Para Vera Grabe, entonces comandante del M19 y parte en su negociación de paz, este proceso cambió el paradigma de la revolución y de los procesos de paz. En un país donde dejar las armas se asocia a rendición, donde ejército y guerrillas asimilan paz a victoria, era herejía; pero conforme la guerra se degrada, cobra la renuncia a las armas toda su justeza y valor. “Es cuestión de ética, escribe, de saber leer cada momento histórico” y de estar dispuestos a “repensarse en lógicas no violentas” (En: “De la insurgencia a la democracia”, Cinep y Centro Berghof). Con todo, hoy se insinúa un viraje en esa dirección. Con Sergio Jaramillo, protagonista oficial de contactos con la insurgencia, que viene de ser viceministro de Defensa y funge como promotor de paz,  el presidente Santos no disocia ya la guerra de la paz. Rubrica así la dimensión política del conflicto armado cuya existencia reconoció hace un año, para escándalo de la mano negra. Tampoco el nuevo jefe de las Farc parece suscribir a pie juntillas la religión de la violencia. En carta al historiador Medófilo Medina dijo Timochenko que esa guerrilla nunca se propuso derrotar al ejército en guerra de posiciones para tomarse el poder. El insurgente entiende que la guerra es asunto político-militar. Más aún, abundan versiones de que, en el esfuerzo por recomponer una organización comunista, agentes no armados, legales, de esta izquierda podrían compartir vocería con comandantes guerrilleros en eventuales diálogos de paz. Versión en ciernes de esta iniciativa política sería la Marcha Patriótica cuyo vocero, Carlos Lozano, la reivindica como fuerza legal no contaminada de guerrilla.
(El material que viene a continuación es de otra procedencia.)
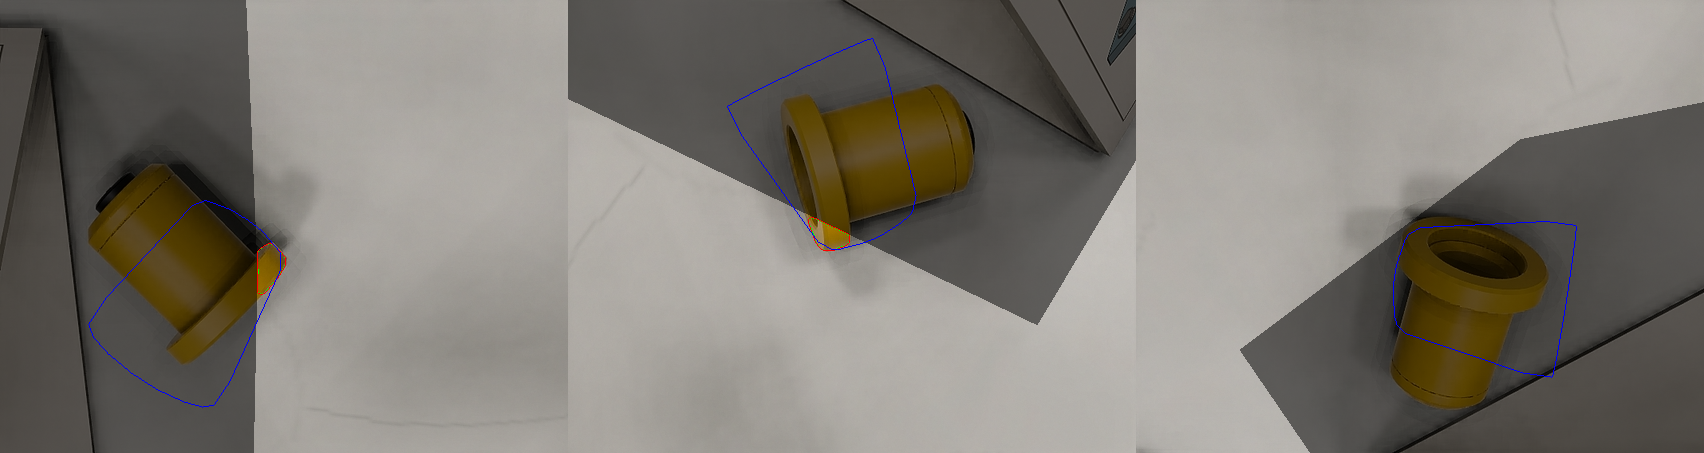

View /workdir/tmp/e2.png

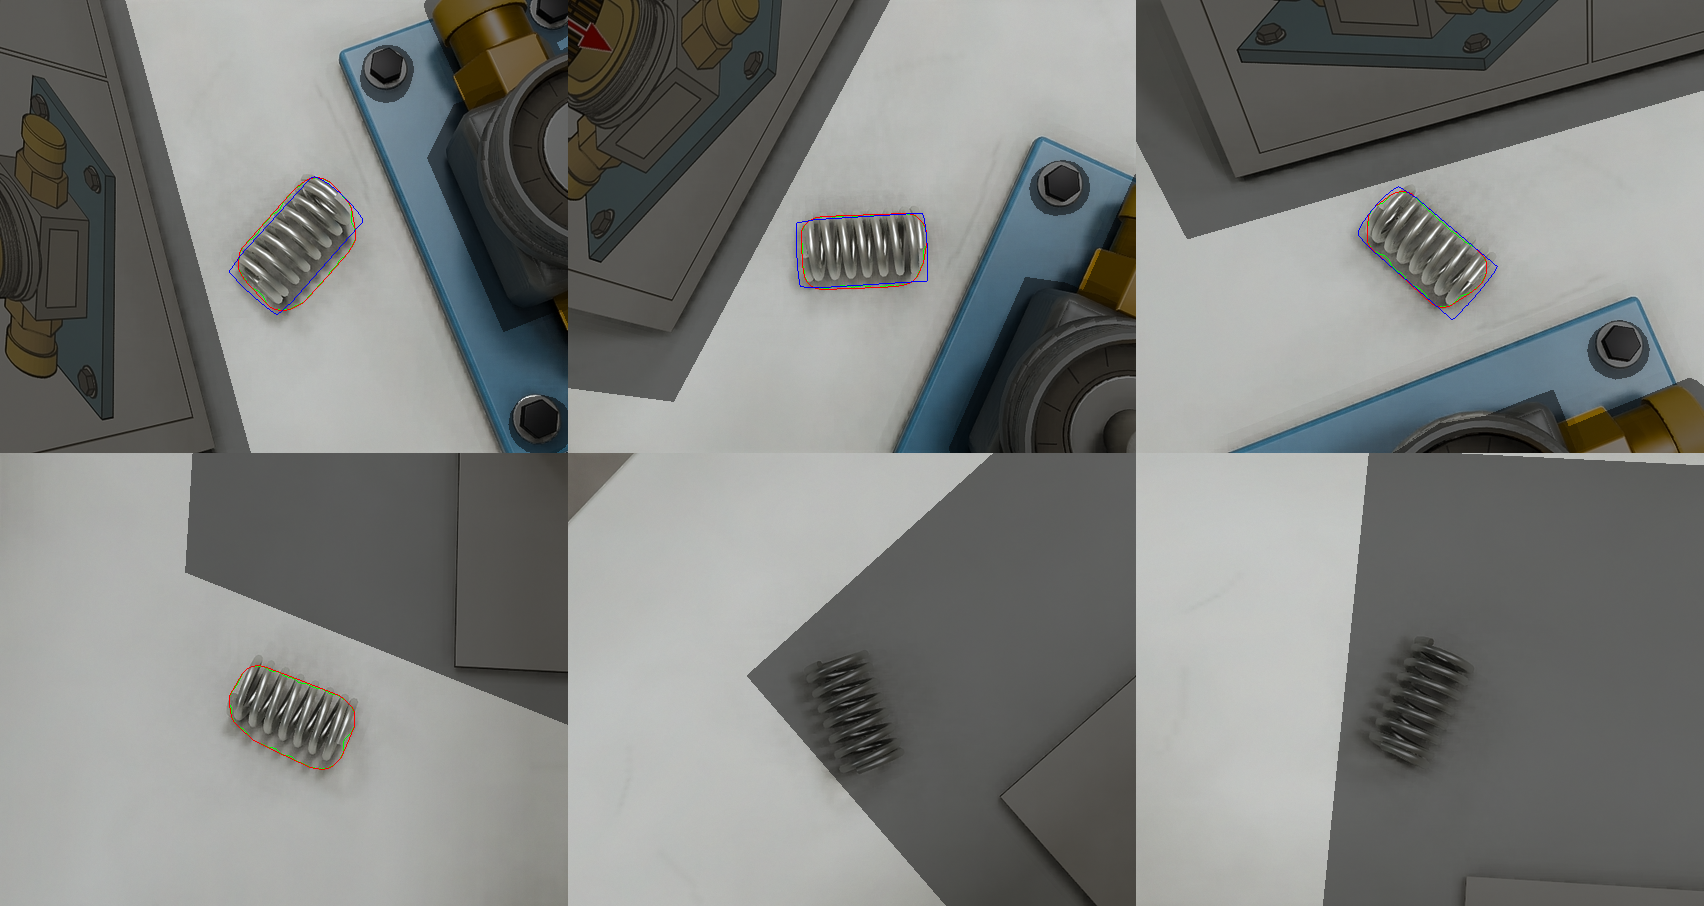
 En el M19 la bandera de la democracia y de la paz cuestionó la herencia militarista de la izquierda radical, sintonizó a ese grupo con el país y exorcizó horrores como el asesinato del líder obrero José Raquel Mercado y la toma del Palacio de Justicia. En manos de las Farc, ayudaría a exorcizar sus crímenes y les daría a comunistas y socialdemócratas la plenitud del ejercicio político. Colombia respiraría. A condición, claro, de que el Presidente no recule. Y que sepa preservar el apoyo de los militares. Nunca como hoy cobró tanta vigencia la máxima de Vera Grabe: la fuerza no está en las armas sino en la capacidad para dejarlas.